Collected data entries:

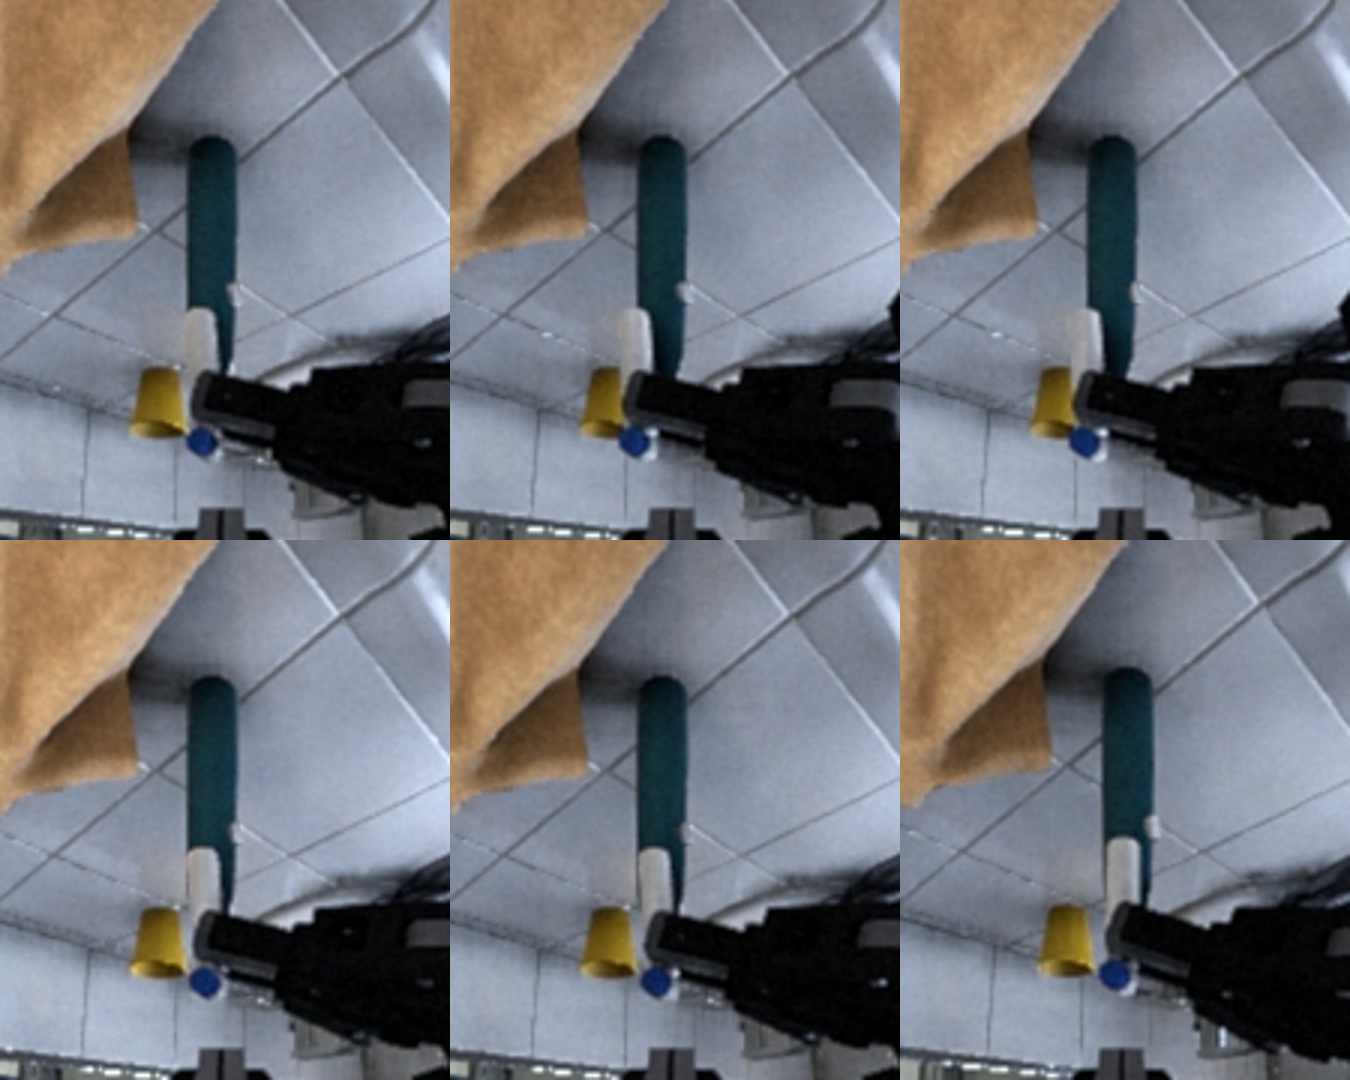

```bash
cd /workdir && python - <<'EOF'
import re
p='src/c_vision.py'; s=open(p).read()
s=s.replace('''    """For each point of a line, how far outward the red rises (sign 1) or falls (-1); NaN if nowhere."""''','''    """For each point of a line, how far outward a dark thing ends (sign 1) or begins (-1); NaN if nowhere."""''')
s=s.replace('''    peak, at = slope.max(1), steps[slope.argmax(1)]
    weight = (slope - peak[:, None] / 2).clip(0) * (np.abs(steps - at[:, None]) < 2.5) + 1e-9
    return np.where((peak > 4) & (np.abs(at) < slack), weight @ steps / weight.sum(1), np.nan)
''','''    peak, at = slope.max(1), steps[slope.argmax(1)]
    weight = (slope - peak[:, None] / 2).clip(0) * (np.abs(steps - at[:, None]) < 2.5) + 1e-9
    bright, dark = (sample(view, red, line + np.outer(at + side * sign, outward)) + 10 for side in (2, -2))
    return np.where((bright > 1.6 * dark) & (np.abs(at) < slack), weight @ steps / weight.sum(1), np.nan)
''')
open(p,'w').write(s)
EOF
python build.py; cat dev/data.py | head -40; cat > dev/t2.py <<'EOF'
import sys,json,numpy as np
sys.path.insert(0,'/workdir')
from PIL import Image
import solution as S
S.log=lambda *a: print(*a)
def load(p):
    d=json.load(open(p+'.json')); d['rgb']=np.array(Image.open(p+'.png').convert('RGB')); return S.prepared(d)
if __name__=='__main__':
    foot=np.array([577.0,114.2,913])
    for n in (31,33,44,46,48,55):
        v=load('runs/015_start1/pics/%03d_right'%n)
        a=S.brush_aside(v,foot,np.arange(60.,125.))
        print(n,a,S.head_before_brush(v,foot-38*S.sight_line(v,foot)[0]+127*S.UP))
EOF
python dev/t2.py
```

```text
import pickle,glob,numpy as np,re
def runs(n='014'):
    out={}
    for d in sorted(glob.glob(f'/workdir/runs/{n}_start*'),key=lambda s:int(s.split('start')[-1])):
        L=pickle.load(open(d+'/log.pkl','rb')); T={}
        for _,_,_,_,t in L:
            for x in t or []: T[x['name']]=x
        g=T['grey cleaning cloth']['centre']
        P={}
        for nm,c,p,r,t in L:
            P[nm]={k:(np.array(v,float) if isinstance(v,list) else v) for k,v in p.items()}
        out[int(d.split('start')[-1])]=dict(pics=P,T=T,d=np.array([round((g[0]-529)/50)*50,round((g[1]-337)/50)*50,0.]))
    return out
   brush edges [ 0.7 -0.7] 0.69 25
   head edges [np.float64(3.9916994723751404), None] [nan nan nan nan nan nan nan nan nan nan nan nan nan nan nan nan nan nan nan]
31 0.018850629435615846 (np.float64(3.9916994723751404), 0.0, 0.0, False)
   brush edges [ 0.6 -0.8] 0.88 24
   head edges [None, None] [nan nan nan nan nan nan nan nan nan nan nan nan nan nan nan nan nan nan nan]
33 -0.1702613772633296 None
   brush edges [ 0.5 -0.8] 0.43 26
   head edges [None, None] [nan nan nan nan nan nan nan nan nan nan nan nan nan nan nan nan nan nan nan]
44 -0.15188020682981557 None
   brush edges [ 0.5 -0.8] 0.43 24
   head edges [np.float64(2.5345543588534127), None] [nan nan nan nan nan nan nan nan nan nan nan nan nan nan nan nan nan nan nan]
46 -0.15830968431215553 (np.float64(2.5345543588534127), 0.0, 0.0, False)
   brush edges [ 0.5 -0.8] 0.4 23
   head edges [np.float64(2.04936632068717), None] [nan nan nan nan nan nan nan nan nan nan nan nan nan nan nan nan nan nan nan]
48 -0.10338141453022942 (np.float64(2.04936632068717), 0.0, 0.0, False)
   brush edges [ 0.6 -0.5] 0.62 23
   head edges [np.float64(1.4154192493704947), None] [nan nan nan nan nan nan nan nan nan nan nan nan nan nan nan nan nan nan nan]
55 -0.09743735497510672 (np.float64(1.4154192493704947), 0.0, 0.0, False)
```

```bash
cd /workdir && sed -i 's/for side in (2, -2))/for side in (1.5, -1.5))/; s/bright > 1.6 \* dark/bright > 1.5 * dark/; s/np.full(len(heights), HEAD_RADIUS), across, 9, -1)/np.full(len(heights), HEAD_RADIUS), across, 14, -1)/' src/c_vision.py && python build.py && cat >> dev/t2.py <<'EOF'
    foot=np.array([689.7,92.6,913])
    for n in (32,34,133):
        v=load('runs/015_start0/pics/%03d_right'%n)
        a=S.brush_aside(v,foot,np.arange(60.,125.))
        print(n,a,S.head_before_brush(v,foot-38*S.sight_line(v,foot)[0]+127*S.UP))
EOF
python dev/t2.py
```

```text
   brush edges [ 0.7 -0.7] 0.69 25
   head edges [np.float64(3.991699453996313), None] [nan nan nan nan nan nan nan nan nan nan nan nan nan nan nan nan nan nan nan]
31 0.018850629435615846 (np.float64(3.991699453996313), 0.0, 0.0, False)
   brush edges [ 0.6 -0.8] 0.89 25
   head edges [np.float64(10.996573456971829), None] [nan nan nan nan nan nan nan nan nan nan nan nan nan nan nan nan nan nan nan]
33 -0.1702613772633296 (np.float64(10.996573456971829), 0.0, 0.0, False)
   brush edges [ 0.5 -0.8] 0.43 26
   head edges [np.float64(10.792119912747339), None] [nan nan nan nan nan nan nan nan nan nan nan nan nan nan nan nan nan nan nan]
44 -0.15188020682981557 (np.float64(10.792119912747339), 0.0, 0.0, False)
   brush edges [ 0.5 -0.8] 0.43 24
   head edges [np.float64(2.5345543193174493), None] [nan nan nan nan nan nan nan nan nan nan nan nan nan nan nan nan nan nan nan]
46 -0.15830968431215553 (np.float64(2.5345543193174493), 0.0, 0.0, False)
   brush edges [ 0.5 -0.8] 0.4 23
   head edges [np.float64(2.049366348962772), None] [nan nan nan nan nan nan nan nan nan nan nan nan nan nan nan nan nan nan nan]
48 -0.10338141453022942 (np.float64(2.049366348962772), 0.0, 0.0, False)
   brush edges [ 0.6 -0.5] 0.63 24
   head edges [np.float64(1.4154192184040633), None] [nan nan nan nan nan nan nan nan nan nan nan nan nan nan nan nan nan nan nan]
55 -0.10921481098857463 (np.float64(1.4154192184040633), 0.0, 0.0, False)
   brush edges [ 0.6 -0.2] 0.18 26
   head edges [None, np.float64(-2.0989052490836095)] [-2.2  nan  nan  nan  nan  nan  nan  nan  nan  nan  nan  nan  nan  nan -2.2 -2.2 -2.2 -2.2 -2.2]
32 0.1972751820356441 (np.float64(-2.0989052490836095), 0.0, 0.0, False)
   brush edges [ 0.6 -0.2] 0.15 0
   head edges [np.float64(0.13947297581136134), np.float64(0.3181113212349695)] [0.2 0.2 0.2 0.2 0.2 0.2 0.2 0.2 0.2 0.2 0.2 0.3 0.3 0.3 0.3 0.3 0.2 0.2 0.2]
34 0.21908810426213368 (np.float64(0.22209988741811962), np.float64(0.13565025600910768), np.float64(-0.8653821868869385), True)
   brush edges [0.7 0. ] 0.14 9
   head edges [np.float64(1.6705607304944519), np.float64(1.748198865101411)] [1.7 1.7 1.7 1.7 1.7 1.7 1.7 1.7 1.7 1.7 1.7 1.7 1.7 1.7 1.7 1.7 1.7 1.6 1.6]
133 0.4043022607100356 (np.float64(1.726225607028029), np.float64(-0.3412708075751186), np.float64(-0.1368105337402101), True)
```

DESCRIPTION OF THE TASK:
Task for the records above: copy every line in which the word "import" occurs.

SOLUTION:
import re
import sys,json,numpy as np
from PIL import Image
import solution as S
import pickle,glob,numpy as np,re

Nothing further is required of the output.